Bedtime prayers. Add the people group name to your child’s nightly prayer list. Right between “thank you for Grandma” and “please help me on my math test.”
Sunday review. Once a week, spend five minutes looking at the Joshua Project page for your people group. Read any new prayer points. Talk about what you notice. Has anything changed? Are there new workers in the area?
Monthly deep dive. Once a month, spend twenty to thirty minutes as a family learning about your people group’s culture. Cook a meal from their region. Listen to music in their language. Watch a short documentary. Then pray together with that fresh knowledge in your hearts.
Annual change. After praying for one people group for a year, choose a new one. Don’t abandon the first, add it to a growing list. Over the years, your family will accumulate a collection of people groups you have carried in prayer. That list is a map of your family’s faithfulness.
Using Visual Aids
Children, and adults, honestly, pray better when they can see something.
A world map on the wall. Mark your people group’s location with a pushpin or a sticker. Over time, as your family adds new groups, the map fills up. It becomes a visual record of prayer.
A prayer wall. Dedicate a section of a wall, a bulletin board, or the inside of a closet door to prayer for the nations. Pin up photos, prayer cards, maps, and handwritten prayers. Let kids add to it. Let it grow messy and layered, that is what sustained prayer looks like.
A prayer box. Decorate a shoebox. Fill it with printed prayer cards, photos, sticky notes with prayer requests, and small items that represent different cultures (a piece of fabric, a postcard, a small flag). Pull items out during family prayer time.
If you want to understand more about where these unreached groups are concentrated geographically, our article on the 10/40 Window explains the region where most of them live, and includes a hands-on map activity your family can do in fifteen minutes.
What Happens When Kids Pray
We do not pray because we can see the results. We pray because God told us to, and because he is faithful even when we cannot see what he is doing.
But sometimes we do see glimpses.
Missionaries report that when churches pray specifically and persistently for unreached people groups, things shift. Doors open. Visas are granted. Chance encounters happen. A neighbor invites a worker in for tea. A village elder asks a question about faith. A child draws a picture of something they dreamed about, and the dream was about a man who told them God loved them.

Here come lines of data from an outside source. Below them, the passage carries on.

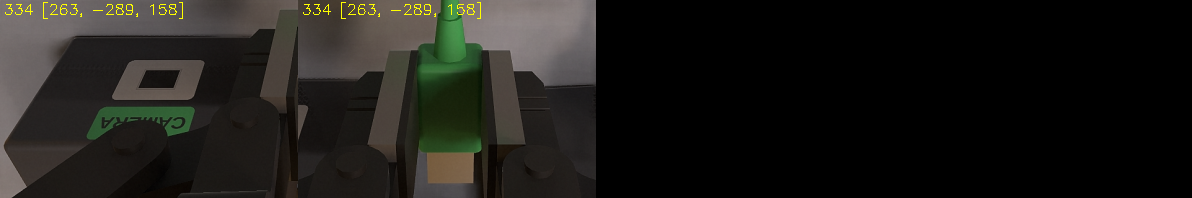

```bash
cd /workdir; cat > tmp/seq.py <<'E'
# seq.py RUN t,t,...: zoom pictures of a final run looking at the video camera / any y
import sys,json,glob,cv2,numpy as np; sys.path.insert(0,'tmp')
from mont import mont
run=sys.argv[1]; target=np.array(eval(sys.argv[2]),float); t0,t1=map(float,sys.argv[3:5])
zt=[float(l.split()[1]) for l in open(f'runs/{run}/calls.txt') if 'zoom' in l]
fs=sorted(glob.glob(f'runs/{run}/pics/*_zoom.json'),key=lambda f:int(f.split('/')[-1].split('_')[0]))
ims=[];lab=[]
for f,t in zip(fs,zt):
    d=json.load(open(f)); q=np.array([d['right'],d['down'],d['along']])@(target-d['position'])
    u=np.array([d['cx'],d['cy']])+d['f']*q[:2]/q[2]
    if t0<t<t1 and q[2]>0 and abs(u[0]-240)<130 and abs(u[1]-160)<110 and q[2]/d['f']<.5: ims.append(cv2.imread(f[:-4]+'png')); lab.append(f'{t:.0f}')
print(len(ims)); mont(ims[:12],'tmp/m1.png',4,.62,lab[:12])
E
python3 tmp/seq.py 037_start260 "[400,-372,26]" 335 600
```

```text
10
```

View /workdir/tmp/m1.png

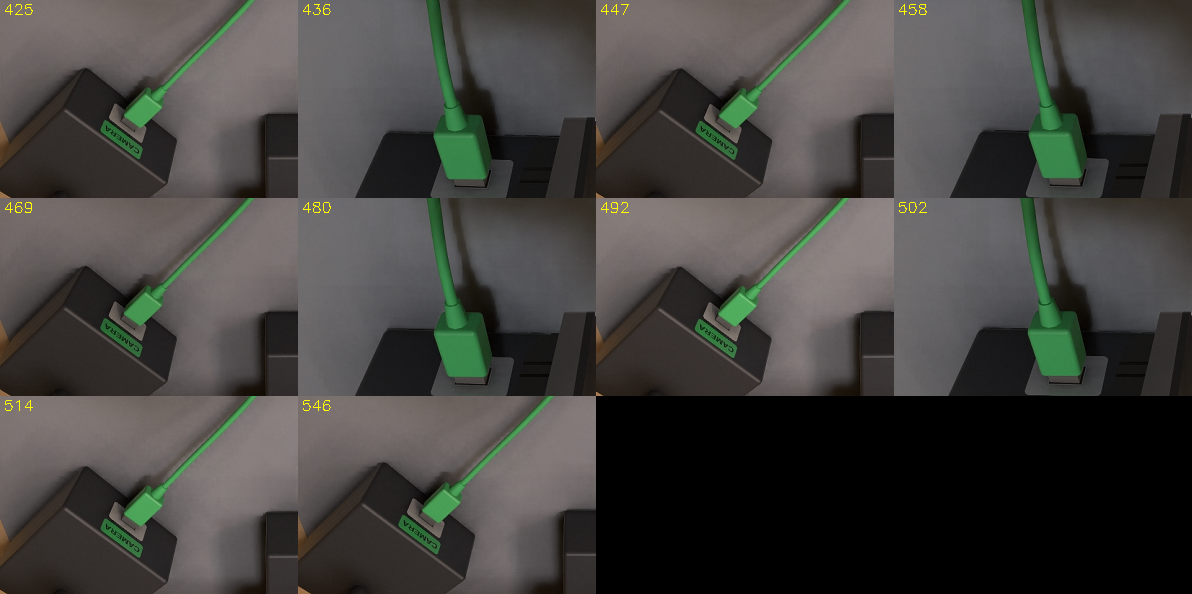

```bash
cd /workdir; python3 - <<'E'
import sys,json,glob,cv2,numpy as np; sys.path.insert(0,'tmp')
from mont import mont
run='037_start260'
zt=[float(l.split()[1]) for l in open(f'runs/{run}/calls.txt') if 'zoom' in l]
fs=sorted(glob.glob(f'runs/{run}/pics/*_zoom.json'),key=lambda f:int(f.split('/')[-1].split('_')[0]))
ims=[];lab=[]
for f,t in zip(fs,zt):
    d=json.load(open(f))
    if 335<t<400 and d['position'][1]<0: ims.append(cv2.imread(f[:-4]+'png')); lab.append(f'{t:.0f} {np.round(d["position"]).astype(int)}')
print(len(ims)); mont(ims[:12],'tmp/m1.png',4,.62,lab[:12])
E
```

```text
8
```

We cannot draw a straight line from a seven-year-old’s bedtime prayer to a conversion on the other side of the planet. Prayer is not a vending machine. But we serve a God who hears, who moves, and who delights in using the small and the unlikely to accomplish the enormous.
Jesus said the harvest is plentiful. He said the laborers are few. And then he told us what to do about it: pray earnestly to the Lord of the harvest to send out laborers into his harvest (Matthew 9:38, ESV). That is not a suggestion. It is a command spoken to everyone who follows him, including the smallest, youngest voices at the table.
God hears the prayers of children. He does not filter them by age or sort them by sophistication. A child who whispers “God, please help the flour lady” over a plate of spaghetti in Tulsa, Oklahoma, has just joined the work of God among the nations.
That prayer has weight. It always has.